Is your soul mate out there? Here’s what experts think
Lisa Elkins knew the minute she met Ron Elkins during a night coffee break in college that she’d spend the rest of her life with him. She was 18 and he was 20.
Today, the two architects, who have been married for 18 years, share a home and a company together, working just 5 feet away from each other in an Illinois suburb.
“I think you can make things work with different people, but I think there’s a really special connection that makes one significantly more right than anyone else,” she said.
An overwhelming majority of Americans believe in the idea of soul mates. Psychologists and relationship experts, however, dispute the idea of a soul mate, saying that multiple people can match each other romantically.
This can have a positive or negative interpretation.
For instance, if you could love multiple people, it may be easier to back out of a bad relationship, but at the same time, it also can offer an excuse to have an affair.
“The idea of a soul mate often results in a sense of security — if they are my soul mate, then I am theirs, and they could never leave me since they can’t find another soul mate,” said Ramani Durvasula, professor of psychology at California State University in Los Angeles. “It’s likely a false sense of security, but a sense of security nonetheless.”
The soul mate idea is also a fairly romantic notion, says relationship expert Gary Lewandowski Jr.

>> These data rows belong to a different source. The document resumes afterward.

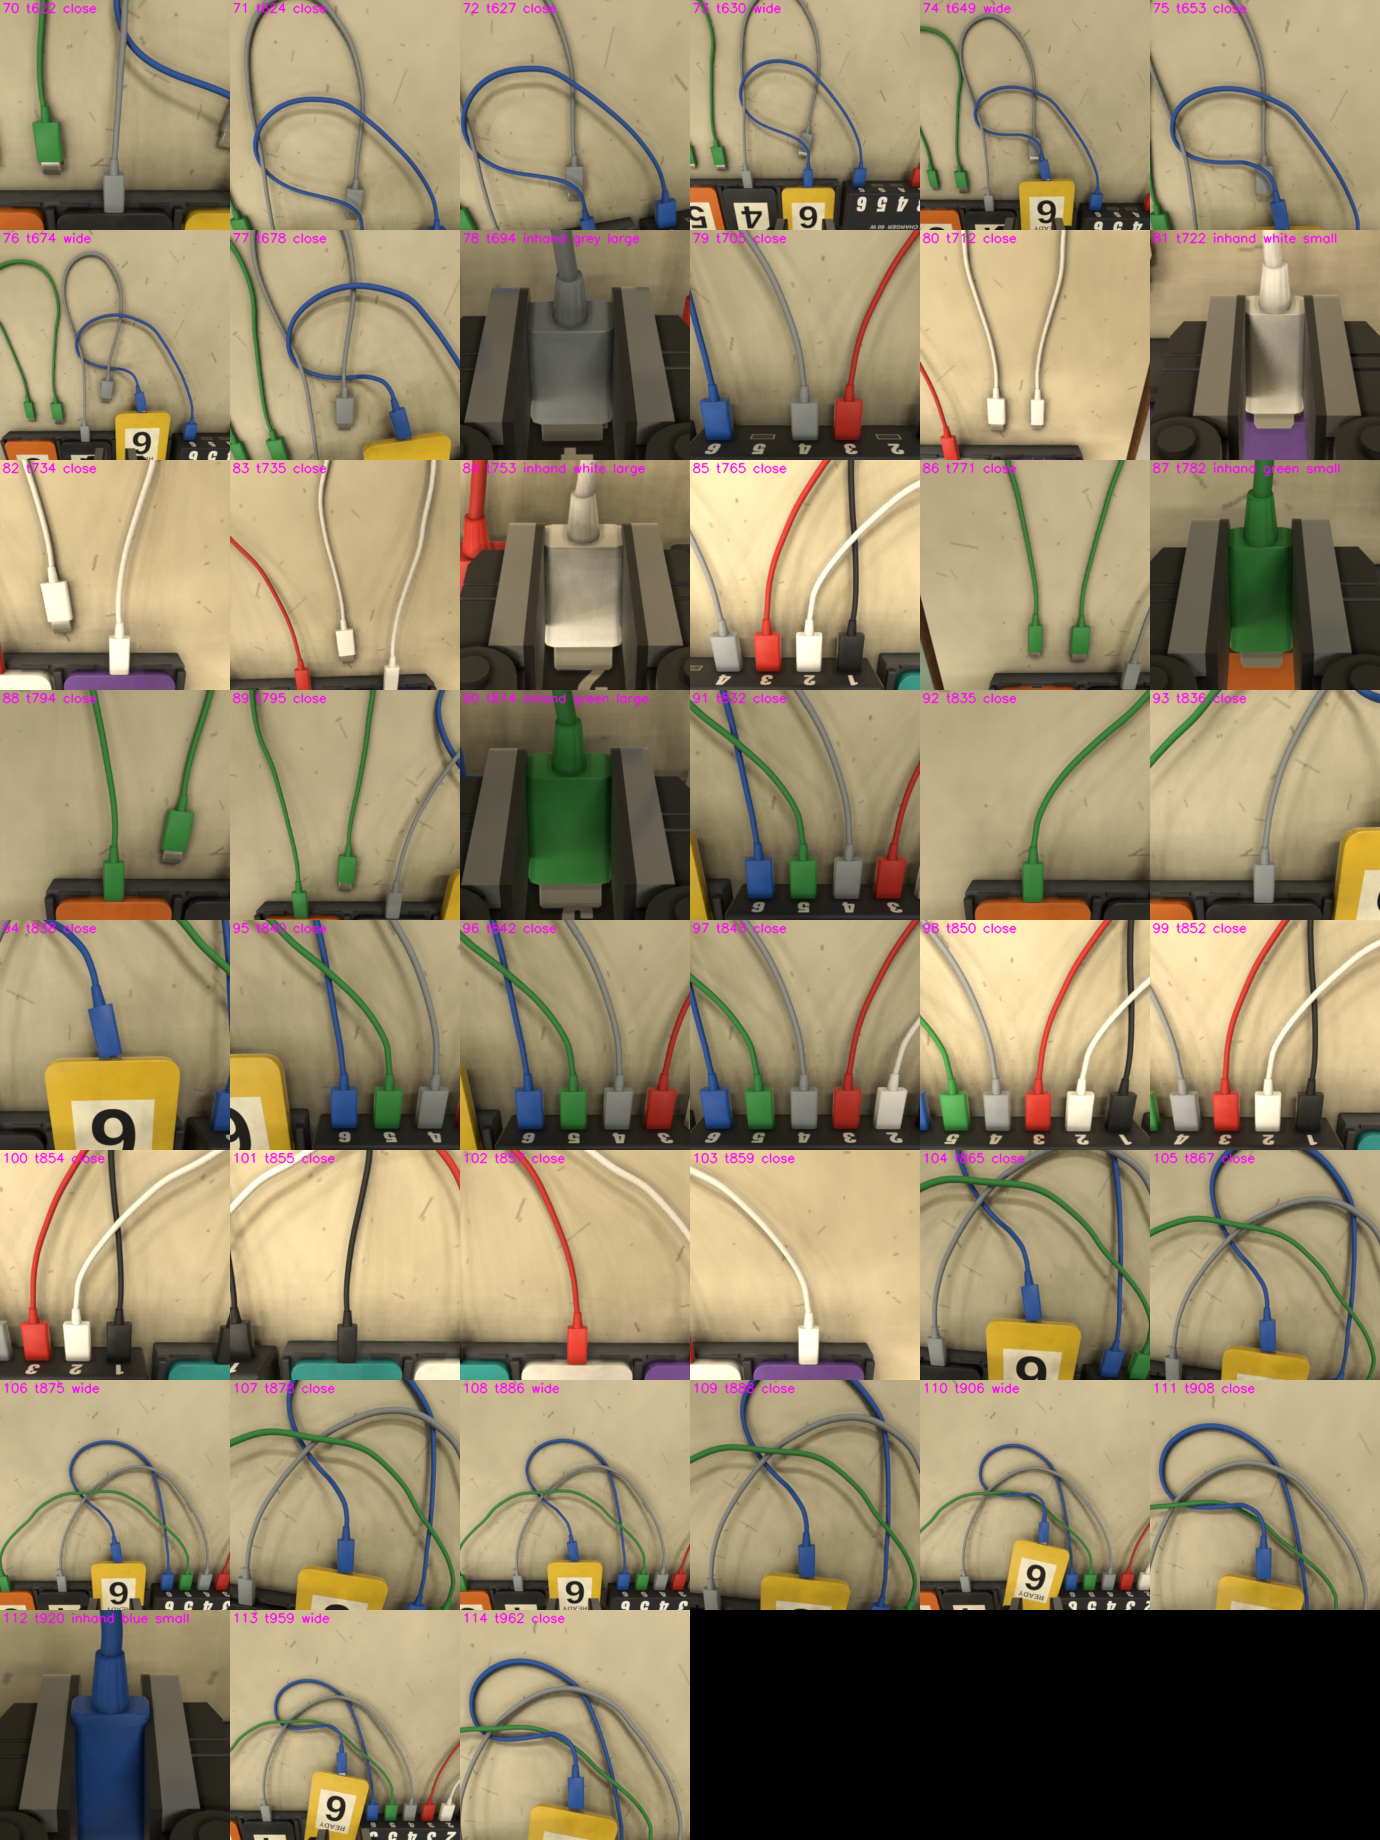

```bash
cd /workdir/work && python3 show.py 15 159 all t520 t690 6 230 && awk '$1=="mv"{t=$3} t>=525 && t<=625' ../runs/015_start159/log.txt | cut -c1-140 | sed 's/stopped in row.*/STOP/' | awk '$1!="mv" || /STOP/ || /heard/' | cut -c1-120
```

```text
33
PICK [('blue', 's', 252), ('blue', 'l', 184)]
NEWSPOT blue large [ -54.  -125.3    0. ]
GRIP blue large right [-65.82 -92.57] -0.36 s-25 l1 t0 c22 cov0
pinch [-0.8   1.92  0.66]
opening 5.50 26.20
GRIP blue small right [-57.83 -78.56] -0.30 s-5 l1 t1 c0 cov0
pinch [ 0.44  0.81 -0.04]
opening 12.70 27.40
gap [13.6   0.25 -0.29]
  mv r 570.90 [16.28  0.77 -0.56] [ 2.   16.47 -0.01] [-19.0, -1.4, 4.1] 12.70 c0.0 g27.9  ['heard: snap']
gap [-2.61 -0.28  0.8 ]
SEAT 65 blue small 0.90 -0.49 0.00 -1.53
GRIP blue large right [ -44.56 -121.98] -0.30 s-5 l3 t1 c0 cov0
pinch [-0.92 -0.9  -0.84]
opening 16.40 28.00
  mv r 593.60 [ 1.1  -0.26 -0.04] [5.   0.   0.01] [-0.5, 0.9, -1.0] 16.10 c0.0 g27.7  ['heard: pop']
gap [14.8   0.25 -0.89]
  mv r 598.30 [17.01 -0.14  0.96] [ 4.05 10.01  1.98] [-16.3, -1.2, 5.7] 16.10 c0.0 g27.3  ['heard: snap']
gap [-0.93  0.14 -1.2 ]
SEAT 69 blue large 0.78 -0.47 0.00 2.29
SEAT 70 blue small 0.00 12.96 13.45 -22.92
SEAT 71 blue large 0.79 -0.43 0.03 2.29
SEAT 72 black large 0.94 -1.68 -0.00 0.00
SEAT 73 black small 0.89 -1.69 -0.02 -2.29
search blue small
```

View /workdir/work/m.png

“In reality, there are likely several people with whom any one individual could be compatible,” said Lewandowski, a professor and chairman in the psychology department at Monmouth University in New Jersey. “We see evidence of this when people have multiple high-quality relationships over time.”
A 2016 survey conducted by online dating site Match.com found that men fall in love just over three times in their lives, while the average woman falls in love a little more than twice in her life — a stat that appears to dispute the idea that “you’re the only one for me.”
“This belief that there’s only one person for you — the soul mate idea — comes out of our farming past, when you had to marry young, and you had to stay married for life: You couldn’t take half the farm with you,” said Helen Fisher, author of “Anatomy of Love.”
Part of the reason why love interests change over a lifetime is because people change — and partners might grow apart.
The person who was perfect for you at that period in your life may not be perfect anymore.
“People mature, they change, they grow up, they acquire new interests, they live in new places,” Fisher said. “During the course of your life, you could fall in love with a lot of people.”
And, you may not fall out of love with a person before feeling in love with another. Loving two people simultaneously doesn’t fit with society’s norms or expectations about love, but it happens.
There’s a growing body of research suggesting that polyamory — loving more than one person at a time — is more common than we once thought, Lewandowski said.